By Brenda Kageni

Even before the MC at the 2009 Groove Awards ceremony finished reading out the nominated entries for Artist of the Year from Tanzania, the crowd had begun chanting "Rose Muhando, Rose Muhando…" Not surprisingly, Muhando of Mteule Uwe Macho fame won the coveted title. The singer, famous for her strong, emotional voice, vibrant stage performance and her energetic dance troupe enjoys enormous popularity in Kenya, in her home country Tanzania and in other East and Central African countries. Her 2008 hit Nibebe from the album Jipange Sawa Sawa makes her undisputedly the biggest female gospel artiste in the region.

From a modest musical background she rose to lead singer with Moshi-based Mamajusi Anglican choir with which she recorded such songs as Halleluyah and Homa ya Dunia before she left to join St Mary’s Chimuli Anglican Church choir, Dodoma.

Household name

Although she is a household name in the region, she says she is most popular in her country. In 2005 she was named Best Female Gospel Musician at the Tanzania Music Awards, as well as best composer and best singer. Her debut album, Uwe Macho, was named best album at the awards. The album released in 2004 featured songs such as Mteule Uwe Macho, Yesu Nipe Uvumilivu, Yesu Nakupenda, Kina Mama, Mwambieni Mungu and Nakaza Mwendo became one of the most played in Kenyan homes, matatus and churches, catapulting her to celebrity status with a bigger than life profile.

Rose Muhando at the recent Groove Awards. Photos: Pius Cheruiyot

And when she launched her second album the Diamond Jubilee Stadium in Dar es Salaam was packed to the rafters with fans, some of who came as early as 5am.

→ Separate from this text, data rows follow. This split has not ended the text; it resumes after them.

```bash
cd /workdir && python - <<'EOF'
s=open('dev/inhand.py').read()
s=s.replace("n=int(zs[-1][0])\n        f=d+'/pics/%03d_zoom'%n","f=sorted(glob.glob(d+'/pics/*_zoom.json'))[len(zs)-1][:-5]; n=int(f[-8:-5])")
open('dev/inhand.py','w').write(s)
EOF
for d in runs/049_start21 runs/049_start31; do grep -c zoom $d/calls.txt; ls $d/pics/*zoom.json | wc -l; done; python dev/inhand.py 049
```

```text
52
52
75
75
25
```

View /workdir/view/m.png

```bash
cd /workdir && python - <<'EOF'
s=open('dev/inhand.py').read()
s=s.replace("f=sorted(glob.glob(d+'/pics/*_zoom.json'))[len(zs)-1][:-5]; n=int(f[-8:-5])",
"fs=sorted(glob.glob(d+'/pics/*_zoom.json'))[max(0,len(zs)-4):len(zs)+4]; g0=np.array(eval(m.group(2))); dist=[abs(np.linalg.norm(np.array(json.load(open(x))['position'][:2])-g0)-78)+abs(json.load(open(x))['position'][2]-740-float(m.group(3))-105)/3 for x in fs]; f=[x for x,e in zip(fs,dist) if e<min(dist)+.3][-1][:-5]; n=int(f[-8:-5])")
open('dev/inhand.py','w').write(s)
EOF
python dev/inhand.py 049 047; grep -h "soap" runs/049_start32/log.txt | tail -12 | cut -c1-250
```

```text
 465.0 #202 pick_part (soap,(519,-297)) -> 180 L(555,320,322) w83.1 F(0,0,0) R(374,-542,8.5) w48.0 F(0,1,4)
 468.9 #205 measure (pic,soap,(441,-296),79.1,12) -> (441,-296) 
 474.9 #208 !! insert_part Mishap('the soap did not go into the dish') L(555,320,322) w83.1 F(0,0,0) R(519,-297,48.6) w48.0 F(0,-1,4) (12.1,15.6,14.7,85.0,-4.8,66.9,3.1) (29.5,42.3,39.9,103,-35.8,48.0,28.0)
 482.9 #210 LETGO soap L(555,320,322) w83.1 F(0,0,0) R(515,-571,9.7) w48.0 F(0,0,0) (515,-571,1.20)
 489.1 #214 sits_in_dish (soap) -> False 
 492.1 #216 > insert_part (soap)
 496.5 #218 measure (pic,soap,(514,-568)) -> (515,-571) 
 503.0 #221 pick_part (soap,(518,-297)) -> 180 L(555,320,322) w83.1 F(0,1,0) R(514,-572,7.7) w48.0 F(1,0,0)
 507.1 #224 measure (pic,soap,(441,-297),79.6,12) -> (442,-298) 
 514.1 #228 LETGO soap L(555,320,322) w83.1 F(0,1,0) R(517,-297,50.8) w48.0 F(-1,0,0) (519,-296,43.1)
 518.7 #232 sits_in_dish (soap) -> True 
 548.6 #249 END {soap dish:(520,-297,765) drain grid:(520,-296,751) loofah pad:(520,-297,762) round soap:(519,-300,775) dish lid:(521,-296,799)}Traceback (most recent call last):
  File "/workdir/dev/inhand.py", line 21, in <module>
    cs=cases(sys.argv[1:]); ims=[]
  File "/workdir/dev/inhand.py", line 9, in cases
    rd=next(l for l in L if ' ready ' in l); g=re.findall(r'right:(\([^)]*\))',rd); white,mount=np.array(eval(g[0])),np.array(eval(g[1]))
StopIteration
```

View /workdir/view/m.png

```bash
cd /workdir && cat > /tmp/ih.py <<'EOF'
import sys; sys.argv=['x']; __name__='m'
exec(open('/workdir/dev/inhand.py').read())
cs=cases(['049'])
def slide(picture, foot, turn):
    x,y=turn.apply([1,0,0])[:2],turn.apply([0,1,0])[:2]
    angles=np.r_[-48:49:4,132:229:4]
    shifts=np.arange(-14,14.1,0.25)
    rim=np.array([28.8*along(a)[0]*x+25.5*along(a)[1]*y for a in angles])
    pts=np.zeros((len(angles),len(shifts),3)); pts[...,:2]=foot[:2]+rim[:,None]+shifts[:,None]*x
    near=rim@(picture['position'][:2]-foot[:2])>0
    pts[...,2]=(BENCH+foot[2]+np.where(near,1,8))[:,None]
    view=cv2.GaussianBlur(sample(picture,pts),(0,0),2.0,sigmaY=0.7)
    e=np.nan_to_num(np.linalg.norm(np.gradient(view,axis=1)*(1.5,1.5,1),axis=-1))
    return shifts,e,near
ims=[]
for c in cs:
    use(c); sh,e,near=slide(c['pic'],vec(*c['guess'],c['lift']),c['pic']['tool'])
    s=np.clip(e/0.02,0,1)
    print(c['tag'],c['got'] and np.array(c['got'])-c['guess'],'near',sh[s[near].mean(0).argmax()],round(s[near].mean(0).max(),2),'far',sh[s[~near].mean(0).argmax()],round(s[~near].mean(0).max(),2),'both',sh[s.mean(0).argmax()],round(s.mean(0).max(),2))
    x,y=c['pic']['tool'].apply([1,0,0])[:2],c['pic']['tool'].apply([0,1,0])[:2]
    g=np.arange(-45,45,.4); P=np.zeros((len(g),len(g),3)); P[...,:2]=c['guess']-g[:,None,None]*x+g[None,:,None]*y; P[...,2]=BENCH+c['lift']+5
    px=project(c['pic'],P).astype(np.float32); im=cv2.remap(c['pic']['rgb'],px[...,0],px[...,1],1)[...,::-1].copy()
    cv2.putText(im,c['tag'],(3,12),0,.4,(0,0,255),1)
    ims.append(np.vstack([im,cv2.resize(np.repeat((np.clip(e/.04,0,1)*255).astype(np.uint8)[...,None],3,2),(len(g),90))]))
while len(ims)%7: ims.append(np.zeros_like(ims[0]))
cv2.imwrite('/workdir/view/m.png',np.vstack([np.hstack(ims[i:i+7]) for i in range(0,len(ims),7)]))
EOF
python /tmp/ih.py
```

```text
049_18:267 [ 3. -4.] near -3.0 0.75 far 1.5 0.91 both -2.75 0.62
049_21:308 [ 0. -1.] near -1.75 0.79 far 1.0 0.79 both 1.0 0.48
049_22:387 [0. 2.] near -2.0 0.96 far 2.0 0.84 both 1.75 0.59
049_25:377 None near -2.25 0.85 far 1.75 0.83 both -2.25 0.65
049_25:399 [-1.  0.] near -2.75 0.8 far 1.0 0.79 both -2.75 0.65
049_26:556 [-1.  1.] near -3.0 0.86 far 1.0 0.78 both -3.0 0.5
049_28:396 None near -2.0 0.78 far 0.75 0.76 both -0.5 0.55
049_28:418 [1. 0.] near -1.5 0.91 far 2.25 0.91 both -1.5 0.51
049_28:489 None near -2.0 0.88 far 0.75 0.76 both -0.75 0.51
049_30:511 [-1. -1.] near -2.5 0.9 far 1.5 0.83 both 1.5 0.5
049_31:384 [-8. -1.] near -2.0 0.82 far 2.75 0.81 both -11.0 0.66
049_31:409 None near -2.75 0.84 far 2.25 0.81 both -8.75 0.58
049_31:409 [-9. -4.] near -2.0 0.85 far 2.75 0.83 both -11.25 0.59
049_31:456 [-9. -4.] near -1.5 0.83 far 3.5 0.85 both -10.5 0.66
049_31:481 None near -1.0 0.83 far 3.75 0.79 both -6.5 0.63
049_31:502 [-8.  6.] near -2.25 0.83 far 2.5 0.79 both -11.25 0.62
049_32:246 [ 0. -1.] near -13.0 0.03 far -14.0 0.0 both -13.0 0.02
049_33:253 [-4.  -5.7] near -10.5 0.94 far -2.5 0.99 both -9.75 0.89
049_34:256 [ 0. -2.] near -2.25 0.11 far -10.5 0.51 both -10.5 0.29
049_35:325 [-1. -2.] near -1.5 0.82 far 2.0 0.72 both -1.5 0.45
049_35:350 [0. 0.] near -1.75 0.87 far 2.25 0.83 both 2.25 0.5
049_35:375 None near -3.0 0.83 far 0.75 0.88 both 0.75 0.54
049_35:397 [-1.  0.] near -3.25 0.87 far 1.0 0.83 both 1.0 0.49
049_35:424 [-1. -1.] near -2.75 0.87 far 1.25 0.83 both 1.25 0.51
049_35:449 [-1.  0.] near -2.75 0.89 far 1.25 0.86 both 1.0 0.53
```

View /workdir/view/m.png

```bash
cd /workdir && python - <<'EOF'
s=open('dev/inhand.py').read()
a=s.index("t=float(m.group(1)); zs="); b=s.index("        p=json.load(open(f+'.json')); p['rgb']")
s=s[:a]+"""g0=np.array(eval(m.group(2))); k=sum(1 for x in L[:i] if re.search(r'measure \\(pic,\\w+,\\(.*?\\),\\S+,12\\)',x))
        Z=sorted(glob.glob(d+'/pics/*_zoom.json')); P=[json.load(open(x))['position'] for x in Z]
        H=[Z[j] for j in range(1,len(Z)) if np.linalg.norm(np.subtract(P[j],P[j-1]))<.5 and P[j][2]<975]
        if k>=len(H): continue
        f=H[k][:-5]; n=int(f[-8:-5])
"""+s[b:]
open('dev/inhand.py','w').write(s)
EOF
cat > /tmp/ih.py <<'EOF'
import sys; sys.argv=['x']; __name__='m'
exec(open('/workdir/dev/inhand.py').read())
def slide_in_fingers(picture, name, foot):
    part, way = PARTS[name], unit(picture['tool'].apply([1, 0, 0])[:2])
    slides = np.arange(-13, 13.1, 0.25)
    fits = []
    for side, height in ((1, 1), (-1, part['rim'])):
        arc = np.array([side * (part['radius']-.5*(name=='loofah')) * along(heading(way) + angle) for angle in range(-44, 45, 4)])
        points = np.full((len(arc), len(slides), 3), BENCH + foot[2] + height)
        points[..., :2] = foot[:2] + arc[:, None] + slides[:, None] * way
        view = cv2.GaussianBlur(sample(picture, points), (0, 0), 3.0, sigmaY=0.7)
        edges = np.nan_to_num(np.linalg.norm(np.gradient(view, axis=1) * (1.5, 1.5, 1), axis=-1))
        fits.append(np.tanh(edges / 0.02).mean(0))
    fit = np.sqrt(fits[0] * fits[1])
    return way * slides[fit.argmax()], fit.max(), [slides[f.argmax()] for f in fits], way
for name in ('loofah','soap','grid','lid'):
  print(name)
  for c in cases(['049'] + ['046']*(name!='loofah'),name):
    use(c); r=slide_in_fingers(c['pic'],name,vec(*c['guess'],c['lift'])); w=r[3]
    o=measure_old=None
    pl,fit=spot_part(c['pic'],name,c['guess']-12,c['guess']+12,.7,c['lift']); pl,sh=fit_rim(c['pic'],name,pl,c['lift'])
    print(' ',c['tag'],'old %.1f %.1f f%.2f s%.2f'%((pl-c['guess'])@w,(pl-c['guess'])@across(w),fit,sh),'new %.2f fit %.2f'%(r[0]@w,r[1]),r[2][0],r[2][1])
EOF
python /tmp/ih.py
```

Muhando began singing in school and although her parents are singers, she is a self-made artiste. She was 13 years into her career when she released the first album in which she is backed by an entourage of ten energetic singers cum dancers from her St Mary’s Chimuli choir.

Tribulations

Muhando attributes her success to the love of God and the trials she has been through.

The song Nibebe, for example, came to her in September last year while she was on her way to a tour in Chicago. Prior to that she had been accused of conning a Tanzanian pastor, Dickson Chilongani of Dodoma, of TSh9 million (Sh514,000) and thrown in jail.

"This was opposition to prevent me from going for the meeting. I went to America feeling hurt. I heard a voice in my head singing nibembeleze nibebe (soothe me and carry me). My name has been mentioned in many scandals but I don’t break. Instead I get stronger. My second album is greater than the first," she says.

Muhando’s painful past, which left her a single mother of three, to a large part informs her music.

Born 33 years ago in Dumila village, Kilosa district of Morogoro region, Muhando began to experience head pains at the age of six. She had wounds and a swelling on her head that made her appear to have two heads, according to Nyakati a Tanzania newspaper. She was miraculously healed at the age of nine and thereafter became a Christian.

The real tribulations, however, begun after the three fathers of her children rejected her when she informed them she was pregnant. These experiences inspired the song Nipe Uvumilivu (give me perseverance) as her children suffered for lack of basic needs after their fathers neglected them and their parents threw her out because they did not want her pregnancy to scandalise their Christian families.

The song resonates with many Kenyan women living in abusive relationships and Muhando recalls thousands of children in Congo blocking the road and begging her to sing the song.

Despite her new celebrity status, Muhando has managed to maintain a humble, pleasant and open disposition as well as clarity of purpose. And if the young men tripping over themselves backstage to get a photo of her is anything to go by, she is quite the femme fatale too.